Frequently asked questions

What is the most popular window type?

The double-hung is the most popular window type in DC, Maryland, and Virginia, because it fits the colonial, row-house, and Cape Cod styles that dominate the region. Both sashes slide and tilt in for cleaning, screens stay inside, and the proportions match traditional facades. Casement is the most popular second choice, especially for kitchens.

Which window type is most energy efficient?

Casement windows generally seal tightest because the sash compresses against the frame when you crank it shut, where sliding types like double-hung and sliding windows rely on a looser sliding fit. For maximum efficiency, the glass package (Low-E coating and argon fill) matters as much as the type. Ask Zig which glass package fits Zone 4 if you're unsure.

What window type is best for a kitchen over the sink?

A casement is almost always best over a kitchen sink. You turn a crank instead of reaching across the counter to lift a heavy sash, and it opens fully for ventilation while you cook. The exception is a window that opens onto a deck or walkway, where an outward-swinging sash is a hazard and a sliding window is safer.

What window type do I need for a basement bedroom?

A basement bedroom needs an egress window, typically a large casement or a sliding window in a proper egress well, sized to the IRC minimum 5.7-square-foot clear opening. A standard awning or small fixed window will not pass inspection. Confirm the exact requirement with your Maryland or Virginia county before you choose.

How do I choose between a double-hung and a casement?

Choose by reach and style.

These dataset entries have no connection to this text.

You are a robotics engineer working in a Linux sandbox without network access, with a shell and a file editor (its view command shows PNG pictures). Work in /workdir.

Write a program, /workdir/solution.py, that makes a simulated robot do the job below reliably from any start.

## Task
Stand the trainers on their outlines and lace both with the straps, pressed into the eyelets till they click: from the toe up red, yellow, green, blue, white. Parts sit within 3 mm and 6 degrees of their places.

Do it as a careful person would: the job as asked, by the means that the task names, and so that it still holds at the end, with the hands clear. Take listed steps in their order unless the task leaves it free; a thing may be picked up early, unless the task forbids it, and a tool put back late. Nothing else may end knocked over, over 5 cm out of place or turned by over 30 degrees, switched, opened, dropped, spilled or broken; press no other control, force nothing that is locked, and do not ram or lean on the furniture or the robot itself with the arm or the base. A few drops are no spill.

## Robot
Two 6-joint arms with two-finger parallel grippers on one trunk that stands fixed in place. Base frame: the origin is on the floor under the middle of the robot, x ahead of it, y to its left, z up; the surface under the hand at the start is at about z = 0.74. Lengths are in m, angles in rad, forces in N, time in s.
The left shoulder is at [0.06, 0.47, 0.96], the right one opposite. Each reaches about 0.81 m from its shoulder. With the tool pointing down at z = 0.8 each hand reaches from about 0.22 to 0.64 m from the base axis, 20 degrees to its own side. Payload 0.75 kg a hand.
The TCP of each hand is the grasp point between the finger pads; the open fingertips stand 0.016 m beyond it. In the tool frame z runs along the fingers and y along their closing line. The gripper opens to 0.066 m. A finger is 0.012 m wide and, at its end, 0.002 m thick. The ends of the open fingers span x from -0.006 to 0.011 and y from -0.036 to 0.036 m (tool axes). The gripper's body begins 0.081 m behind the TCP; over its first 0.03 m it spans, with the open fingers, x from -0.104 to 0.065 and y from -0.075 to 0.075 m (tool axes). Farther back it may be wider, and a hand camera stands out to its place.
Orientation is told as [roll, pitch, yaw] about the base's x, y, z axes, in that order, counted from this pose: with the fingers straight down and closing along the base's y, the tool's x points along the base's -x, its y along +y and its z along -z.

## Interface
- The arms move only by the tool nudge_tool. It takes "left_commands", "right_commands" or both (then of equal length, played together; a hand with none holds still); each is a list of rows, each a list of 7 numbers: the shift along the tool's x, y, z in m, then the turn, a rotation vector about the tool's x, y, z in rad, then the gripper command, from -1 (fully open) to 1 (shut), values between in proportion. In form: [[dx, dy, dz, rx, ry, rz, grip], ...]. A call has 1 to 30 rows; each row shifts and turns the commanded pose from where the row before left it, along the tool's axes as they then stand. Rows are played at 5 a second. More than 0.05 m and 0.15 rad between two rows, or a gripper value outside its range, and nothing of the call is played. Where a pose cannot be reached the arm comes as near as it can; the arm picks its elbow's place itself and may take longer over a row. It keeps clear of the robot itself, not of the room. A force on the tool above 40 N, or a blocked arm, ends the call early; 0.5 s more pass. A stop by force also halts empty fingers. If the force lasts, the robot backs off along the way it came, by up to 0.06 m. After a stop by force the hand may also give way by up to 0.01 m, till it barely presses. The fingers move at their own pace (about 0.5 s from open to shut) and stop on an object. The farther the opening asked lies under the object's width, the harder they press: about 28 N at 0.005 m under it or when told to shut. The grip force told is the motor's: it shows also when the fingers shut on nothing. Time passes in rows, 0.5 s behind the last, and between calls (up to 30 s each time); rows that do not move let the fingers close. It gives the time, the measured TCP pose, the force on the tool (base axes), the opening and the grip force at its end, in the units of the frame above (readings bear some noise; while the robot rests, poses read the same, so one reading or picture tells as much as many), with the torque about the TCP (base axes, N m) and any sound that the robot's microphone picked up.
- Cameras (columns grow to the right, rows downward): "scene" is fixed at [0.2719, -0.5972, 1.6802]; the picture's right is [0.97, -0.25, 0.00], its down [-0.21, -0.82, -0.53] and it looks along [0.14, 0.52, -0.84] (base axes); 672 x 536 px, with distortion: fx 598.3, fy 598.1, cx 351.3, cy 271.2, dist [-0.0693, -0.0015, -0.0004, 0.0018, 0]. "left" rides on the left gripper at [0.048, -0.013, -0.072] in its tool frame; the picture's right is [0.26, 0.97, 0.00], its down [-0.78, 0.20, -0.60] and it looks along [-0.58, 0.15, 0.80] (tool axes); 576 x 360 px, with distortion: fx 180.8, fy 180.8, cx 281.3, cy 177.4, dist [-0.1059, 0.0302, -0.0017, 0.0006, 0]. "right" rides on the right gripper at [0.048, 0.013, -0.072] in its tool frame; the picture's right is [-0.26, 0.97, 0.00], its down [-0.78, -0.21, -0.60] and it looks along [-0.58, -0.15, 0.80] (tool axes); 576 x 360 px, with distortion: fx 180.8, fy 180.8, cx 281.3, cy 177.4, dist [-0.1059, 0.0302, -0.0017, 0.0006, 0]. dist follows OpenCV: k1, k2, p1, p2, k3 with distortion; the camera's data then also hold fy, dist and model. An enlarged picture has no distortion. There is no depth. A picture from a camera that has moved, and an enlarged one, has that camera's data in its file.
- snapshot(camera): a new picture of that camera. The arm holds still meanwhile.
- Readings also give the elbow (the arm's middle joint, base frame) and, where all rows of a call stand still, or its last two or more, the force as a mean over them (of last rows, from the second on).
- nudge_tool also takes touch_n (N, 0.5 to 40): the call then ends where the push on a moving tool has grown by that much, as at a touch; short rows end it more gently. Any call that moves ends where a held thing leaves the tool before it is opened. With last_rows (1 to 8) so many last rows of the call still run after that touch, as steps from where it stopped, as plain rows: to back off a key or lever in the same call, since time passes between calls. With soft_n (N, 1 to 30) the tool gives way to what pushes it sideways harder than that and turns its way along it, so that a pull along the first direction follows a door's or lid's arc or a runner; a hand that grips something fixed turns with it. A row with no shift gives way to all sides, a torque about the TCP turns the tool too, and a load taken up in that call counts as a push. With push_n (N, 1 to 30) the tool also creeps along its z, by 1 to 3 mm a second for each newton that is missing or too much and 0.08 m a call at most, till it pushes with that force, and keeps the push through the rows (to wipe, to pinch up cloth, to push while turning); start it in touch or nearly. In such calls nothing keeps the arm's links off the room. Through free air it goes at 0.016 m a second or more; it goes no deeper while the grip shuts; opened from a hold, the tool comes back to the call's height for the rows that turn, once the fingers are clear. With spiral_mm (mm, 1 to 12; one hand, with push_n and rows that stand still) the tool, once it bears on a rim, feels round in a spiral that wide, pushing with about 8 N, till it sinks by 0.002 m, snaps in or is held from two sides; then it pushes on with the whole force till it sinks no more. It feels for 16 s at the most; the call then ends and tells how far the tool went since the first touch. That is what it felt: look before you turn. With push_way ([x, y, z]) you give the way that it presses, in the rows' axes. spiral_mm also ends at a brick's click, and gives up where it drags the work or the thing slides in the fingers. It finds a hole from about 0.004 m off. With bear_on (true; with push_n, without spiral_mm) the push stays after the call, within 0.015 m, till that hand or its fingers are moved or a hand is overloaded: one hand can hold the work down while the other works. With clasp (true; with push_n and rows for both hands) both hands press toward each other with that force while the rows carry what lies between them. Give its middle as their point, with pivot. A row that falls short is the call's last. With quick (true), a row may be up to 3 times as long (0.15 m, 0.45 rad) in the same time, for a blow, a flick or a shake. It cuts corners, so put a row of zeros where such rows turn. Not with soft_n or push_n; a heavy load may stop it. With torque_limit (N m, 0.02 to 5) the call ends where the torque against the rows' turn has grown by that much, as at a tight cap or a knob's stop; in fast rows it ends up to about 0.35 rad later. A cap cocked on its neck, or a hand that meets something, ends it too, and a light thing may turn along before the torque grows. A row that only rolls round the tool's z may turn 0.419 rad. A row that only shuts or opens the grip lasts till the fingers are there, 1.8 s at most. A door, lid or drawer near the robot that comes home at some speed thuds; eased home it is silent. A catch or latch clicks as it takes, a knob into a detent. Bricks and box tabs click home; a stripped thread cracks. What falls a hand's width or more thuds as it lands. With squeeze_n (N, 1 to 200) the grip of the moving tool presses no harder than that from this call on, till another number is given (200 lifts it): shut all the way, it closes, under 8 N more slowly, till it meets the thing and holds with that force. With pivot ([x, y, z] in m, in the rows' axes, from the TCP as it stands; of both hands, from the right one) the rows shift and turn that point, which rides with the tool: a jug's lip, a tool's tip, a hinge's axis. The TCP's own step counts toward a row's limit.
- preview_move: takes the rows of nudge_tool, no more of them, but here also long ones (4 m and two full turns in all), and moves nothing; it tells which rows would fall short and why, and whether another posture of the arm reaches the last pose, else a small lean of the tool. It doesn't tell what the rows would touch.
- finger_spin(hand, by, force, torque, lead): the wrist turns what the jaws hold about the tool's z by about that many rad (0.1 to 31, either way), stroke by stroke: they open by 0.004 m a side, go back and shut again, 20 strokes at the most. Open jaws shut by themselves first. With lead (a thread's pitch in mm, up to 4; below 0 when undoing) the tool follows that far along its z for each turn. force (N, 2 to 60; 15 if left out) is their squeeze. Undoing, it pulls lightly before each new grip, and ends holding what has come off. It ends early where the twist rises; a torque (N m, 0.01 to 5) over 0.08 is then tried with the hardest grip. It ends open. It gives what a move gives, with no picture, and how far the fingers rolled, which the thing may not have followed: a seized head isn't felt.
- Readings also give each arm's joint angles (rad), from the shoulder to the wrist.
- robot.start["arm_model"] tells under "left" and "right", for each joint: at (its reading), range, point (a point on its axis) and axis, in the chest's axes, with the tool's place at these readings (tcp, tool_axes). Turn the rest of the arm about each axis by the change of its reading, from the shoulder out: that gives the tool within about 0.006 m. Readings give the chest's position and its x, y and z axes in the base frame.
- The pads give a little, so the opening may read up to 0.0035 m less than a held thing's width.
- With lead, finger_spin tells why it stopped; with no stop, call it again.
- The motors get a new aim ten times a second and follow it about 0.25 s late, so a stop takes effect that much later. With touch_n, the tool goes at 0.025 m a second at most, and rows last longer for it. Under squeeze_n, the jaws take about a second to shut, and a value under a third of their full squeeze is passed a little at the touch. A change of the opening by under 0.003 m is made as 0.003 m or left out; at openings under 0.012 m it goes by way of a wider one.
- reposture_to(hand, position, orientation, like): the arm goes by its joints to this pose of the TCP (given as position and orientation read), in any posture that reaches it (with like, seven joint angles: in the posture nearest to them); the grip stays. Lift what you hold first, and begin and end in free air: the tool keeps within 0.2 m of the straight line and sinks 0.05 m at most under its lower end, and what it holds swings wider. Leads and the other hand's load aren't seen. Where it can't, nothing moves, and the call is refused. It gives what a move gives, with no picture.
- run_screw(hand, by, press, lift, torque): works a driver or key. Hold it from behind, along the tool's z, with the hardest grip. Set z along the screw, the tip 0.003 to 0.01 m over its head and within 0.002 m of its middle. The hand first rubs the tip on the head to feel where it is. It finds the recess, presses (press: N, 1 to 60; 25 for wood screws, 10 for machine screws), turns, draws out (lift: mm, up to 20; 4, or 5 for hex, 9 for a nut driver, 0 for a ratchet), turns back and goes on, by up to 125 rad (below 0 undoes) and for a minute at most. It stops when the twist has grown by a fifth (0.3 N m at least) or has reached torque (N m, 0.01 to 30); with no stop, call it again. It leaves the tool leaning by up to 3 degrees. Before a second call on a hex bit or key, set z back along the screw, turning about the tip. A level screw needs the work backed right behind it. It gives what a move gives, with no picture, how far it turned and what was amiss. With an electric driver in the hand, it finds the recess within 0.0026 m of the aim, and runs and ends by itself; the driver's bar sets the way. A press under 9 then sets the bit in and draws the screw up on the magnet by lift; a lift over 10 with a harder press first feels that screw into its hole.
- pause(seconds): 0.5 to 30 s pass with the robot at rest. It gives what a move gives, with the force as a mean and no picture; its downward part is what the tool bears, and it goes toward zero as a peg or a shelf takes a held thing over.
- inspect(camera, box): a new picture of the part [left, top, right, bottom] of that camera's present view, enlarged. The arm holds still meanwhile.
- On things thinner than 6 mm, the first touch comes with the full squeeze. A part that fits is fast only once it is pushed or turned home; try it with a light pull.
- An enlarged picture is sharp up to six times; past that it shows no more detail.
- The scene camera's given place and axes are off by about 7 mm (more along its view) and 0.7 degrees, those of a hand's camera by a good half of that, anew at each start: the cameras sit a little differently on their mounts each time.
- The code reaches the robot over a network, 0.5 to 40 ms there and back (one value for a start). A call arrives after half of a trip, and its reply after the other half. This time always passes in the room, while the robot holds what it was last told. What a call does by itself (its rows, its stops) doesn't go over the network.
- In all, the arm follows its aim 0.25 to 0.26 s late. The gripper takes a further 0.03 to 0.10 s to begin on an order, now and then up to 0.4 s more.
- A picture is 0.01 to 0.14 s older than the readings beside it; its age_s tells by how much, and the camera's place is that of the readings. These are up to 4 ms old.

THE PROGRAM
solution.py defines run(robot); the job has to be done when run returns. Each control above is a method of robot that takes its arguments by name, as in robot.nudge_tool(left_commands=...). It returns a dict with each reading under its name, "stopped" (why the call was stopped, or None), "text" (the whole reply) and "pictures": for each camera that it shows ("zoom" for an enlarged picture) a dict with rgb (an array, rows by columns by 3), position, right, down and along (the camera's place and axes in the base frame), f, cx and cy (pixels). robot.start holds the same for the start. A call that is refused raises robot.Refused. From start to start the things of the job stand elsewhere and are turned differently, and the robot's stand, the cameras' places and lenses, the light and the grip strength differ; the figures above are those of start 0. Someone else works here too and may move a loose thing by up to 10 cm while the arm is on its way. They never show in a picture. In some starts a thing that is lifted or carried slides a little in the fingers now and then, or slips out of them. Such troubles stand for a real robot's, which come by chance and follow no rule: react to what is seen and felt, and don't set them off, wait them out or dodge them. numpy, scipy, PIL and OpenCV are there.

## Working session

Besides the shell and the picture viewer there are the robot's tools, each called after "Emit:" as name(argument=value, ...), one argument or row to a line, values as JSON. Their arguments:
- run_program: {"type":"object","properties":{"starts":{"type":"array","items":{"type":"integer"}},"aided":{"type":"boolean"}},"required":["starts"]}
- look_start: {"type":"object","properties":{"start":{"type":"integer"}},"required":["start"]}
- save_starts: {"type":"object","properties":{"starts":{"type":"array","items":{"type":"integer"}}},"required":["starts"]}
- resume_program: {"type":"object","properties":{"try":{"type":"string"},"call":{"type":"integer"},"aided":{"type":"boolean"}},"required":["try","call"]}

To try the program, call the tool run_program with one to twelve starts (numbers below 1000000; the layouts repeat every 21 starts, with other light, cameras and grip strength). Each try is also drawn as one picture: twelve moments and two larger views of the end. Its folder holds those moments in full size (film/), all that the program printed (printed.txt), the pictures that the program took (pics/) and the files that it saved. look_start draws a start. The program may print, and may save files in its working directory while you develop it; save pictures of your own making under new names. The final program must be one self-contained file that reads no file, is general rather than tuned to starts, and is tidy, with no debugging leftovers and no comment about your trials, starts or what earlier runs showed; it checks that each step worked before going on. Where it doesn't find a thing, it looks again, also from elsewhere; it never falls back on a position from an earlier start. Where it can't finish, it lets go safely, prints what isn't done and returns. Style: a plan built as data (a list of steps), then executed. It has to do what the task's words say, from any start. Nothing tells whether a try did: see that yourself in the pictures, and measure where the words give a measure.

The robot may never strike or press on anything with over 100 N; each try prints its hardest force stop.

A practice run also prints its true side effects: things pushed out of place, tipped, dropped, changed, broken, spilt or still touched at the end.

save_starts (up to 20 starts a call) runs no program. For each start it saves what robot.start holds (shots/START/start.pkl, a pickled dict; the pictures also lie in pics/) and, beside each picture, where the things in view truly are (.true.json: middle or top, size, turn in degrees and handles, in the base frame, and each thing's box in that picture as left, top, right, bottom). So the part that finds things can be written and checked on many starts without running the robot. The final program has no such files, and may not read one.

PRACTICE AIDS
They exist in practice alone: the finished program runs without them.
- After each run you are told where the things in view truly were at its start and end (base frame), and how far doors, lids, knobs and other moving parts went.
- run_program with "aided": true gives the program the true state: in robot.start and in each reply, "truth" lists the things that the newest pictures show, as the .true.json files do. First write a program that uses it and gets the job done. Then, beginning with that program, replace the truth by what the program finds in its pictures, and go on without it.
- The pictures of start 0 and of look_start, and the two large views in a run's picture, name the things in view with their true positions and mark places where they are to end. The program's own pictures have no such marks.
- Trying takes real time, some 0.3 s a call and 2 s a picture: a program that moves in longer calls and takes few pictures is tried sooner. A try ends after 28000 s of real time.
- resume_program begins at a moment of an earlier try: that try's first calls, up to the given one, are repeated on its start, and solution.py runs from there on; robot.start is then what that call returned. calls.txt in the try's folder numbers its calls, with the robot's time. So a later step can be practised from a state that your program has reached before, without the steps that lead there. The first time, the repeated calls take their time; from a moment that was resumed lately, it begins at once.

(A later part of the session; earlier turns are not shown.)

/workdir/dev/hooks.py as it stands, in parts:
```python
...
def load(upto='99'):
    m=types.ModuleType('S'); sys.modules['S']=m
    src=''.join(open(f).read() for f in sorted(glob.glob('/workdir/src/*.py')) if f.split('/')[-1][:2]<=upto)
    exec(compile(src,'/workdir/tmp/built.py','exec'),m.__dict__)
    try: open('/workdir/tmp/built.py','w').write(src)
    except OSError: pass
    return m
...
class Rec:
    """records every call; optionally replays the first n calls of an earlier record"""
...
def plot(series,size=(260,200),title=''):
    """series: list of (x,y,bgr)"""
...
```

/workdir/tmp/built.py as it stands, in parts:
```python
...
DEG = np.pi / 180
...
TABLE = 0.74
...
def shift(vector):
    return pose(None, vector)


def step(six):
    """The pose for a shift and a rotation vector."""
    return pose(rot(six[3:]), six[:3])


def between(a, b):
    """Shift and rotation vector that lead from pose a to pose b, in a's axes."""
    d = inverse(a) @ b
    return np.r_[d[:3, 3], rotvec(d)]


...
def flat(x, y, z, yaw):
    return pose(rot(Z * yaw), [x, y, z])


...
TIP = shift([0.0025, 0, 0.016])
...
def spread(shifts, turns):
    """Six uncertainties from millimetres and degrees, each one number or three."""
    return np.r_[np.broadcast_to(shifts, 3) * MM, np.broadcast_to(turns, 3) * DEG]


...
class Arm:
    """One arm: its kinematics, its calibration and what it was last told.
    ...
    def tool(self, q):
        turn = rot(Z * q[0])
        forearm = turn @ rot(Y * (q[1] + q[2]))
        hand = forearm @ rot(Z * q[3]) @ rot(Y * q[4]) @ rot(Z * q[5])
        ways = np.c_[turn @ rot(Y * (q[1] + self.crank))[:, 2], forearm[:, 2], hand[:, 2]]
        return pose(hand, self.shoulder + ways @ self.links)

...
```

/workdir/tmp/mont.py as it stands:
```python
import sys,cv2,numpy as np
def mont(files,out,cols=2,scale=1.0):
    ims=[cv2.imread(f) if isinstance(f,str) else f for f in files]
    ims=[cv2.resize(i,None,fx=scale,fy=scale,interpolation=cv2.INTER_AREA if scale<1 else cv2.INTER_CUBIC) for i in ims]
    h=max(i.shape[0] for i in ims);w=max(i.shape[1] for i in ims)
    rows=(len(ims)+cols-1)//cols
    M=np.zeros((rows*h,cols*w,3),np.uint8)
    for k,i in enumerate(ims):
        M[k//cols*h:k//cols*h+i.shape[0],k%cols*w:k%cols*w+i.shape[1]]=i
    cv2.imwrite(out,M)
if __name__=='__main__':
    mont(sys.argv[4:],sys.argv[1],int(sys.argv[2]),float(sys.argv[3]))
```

Over a sink, counter, or tub, the crank-out casement wins because you don't have to lean across to open it. On a traditional row house or colonial facade, the double-hung keeps the look right and has no crank to wear out. If neither constraint applies, the casement seals tighter and the double-hung is easier to match across a whole house.

What window type is best for a DC row house?

A DC row house almost always wants double-hung windows, because the tall, narrow proportions are original to these homes. Inside a historic district, the Historic Preservation Office usually requires you to match the original profile and generally won't approve vinyl, which can push you toward fiberglass or wood-clad double-hungs. Confirm what the HPO allows before choosing.

Are bay and bow windows worth the extra cost?

Bay and bow windows cost meaningfully more than a flat picture-plus-flankers layout and are billed as their own line item, but they add curb appeal, interior space, and resale value on the right facade, such as colonials, Victorians, and larger fronts. On a plain wall or a budget project, a picture window flanked by operating windows delivers most of the light for far less.